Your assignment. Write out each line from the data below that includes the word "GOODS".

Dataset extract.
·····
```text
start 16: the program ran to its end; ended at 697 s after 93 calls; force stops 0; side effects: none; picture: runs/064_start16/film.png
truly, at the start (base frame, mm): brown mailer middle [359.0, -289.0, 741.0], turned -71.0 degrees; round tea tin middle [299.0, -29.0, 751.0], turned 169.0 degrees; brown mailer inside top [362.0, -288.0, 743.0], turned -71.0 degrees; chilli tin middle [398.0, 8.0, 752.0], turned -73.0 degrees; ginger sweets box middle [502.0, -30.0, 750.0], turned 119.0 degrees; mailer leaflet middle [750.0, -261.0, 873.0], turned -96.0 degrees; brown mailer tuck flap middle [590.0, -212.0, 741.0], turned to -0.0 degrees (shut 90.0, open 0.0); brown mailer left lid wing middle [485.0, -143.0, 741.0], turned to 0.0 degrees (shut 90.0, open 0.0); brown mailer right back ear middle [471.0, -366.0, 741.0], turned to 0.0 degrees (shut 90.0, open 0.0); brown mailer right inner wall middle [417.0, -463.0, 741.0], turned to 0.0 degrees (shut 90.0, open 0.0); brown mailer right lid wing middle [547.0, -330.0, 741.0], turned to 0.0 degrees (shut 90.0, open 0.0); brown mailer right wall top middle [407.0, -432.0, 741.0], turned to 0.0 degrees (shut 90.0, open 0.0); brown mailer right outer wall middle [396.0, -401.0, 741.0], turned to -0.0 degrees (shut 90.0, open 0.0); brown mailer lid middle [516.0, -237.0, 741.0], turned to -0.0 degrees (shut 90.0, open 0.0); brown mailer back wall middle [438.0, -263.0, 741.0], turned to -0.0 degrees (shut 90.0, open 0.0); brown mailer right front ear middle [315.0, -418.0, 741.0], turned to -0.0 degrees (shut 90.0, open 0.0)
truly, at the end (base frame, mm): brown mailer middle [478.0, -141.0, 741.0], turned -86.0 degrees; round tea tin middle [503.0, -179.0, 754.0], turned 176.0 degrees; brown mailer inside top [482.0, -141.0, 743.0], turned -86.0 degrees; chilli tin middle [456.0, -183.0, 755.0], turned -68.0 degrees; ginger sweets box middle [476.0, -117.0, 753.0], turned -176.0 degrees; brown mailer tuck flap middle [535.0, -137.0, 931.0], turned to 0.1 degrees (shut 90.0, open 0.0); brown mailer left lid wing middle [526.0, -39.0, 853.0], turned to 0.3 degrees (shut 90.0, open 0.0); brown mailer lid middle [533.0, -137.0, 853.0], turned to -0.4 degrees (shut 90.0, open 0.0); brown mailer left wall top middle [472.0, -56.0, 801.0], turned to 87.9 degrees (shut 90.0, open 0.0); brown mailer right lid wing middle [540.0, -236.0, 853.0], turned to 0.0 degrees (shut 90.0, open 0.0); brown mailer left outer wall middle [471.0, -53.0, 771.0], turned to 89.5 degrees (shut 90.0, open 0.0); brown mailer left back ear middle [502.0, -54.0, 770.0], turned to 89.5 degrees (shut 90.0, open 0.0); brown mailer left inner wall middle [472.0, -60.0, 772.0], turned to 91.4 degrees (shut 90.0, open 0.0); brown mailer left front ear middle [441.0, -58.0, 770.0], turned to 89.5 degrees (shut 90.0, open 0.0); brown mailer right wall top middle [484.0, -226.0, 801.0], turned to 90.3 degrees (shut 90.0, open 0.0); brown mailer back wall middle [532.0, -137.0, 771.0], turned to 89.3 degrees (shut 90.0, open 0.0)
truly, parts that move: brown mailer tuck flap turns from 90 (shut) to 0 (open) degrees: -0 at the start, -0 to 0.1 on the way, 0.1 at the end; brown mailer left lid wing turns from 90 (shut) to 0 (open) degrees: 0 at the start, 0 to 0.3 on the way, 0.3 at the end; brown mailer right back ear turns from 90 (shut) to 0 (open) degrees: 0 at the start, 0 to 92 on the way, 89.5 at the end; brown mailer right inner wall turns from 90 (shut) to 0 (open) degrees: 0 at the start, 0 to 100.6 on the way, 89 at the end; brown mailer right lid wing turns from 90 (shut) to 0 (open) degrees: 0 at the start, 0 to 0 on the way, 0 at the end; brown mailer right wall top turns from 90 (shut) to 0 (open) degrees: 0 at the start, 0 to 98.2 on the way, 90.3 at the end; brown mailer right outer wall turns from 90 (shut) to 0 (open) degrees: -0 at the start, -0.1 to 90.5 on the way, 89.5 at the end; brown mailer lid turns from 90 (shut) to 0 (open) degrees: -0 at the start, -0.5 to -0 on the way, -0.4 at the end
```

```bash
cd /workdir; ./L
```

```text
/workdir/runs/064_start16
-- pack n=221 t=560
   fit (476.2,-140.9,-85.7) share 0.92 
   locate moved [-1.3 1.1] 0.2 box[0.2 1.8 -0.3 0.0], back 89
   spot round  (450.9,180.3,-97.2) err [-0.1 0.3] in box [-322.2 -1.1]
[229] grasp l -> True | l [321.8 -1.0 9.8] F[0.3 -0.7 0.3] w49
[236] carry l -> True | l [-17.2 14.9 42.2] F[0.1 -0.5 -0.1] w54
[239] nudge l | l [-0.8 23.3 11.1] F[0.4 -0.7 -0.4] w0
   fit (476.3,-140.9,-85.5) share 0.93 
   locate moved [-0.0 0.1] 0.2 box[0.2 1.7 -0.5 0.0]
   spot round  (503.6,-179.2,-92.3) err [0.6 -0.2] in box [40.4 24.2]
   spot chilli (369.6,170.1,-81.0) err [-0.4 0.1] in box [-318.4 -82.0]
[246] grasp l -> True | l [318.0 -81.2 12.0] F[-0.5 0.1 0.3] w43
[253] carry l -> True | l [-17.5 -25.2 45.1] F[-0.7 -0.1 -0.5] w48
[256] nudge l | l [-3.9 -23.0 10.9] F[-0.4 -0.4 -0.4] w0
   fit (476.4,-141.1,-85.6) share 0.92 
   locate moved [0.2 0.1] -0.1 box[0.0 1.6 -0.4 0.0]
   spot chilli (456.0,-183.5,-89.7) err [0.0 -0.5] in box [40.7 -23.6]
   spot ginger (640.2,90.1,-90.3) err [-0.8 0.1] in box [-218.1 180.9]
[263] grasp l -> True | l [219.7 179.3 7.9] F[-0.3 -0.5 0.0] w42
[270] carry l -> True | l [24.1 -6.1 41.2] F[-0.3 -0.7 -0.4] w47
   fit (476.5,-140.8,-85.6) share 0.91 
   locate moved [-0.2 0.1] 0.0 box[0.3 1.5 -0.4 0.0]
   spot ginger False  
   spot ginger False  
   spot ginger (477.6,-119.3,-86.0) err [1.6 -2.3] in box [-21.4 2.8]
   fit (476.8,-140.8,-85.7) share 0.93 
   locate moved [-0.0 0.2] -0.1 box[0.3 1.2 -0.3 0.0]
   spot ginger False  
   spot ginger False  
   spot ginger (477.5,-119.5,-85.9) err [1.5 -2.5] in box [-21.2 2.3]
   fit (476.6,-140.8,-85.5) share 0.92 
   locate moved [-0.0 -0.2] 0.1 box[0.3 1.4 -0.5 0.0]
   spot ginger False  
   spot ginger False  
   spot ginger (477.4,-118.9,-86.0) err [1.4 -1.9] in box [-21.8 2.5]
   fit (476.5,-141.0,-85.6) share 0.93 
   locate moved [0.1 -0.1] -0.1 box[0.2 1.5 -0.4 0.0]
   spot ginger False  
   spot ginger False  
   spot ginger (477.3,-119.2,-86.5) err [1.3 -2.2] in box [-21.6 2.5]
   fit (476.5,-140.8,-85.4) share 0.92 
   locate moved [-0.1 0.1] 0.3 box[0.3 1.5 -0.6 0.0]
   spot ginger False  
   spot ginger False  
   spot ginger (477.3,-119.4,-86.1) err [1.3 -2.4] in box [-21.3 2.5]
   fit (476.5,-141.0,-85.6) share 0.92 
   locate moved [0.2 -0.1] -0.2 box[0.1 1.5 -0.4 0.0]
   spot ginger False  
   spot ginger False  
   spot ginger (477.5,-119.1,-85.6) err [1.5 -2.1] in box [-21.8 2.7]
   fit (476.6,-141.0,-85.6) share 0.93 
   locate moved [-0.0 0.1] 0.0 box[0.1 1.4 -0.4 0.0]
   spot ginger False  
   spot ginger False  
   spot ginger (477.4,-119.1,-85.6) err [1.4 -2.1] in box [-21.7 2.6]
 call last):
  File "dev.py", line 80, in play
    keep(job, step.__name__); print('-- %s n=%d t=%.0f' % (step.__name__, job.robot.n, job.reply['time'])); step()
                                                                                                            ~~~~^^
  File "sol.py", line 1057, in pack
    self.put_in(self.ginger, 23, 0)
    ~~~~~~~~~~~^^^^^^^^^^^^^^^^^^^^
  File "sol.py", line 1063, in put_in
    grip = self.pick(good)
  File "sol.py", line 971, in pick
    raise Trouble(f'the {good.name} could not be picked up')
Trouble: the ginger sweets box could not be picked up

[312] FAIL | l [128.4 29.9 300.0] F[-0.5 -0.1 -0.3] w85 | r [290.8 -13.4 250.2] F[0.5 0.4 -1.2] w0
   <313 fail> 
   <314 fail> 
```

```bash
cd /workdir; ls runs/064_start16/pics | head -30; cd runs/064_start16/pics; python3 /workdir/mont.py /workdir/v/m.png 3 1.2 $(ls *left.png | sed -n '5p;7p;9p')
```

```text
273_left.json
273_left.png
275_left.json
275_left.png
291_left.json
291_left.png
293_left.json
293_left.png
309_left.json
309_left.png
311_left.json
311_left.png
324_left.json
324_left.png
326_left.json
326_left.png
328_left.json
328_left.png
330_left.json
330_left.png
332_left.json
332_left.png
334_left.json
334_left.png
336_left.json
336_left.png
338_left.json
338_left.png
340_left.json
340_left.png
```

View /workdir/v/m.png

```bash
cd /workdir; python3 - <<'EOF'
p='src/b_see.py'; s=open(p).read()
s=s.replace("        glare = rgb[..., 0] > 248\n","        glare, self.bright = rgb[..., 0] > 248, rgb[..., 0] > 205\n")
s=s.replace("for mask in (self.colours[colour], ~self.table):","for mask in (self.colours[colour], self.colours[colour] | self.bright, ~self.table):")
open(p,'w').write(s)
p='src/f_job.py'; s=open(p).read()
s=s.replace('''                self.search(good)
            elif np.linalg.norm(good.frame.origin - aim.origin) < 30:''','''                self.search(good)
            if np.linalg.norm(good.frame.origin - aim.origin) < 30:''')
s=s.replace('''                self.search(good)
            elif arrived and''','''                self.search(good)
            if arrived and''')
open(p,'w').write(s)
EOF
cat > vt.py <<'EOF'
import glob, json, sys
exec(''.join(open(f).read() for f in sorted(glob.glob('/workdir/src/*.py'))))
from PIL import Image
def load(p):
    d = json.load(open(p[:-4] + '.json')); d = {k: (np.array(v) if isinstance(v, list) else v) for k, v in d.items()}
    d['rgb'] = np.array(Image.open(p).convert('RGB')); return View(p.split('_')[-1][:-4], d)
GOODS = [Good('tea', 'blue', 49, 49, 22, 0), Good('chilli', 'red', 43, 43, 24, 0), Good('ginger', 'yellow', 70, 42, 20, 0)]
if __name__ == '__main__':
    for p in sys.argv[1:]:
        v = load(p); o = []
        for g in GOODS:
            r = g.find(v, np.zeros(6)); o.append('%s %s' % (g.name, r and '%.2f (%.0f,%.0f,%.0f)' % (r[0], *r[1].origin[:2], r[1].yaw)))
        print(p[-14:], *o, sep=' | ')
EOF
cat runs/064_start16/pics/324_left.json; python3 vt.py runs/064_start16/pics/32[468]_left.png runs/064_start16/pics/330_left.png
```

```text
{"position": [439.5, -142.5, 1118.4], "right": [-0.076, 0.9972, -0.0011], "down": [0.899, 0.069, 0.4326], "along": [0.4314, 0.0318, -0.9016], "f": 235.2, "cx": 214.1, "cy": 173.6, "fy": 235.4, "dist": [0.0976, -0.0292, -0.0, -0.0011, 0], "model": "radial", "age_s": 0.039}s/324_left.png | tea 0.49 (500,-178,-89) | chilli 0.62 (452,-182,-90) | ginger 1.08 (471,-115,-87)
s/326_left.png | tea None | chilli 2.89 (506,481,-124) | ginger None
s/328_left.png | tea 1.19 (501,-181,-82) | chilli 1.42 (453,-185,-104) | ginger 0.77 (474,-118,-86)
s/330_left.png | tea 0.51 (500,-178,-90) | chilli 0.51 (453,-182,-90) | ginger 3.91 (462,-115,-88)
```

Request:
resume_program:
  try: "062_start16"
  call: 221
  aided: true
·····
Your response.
GOODS = [Good('tea', 'blue', 49, 49, 22, 0), Good('chilli', 'red', 43, 43, 24, 0), Good('ginger', 'yellow', 70, 42, 20, 0)]
        for g in GOODS:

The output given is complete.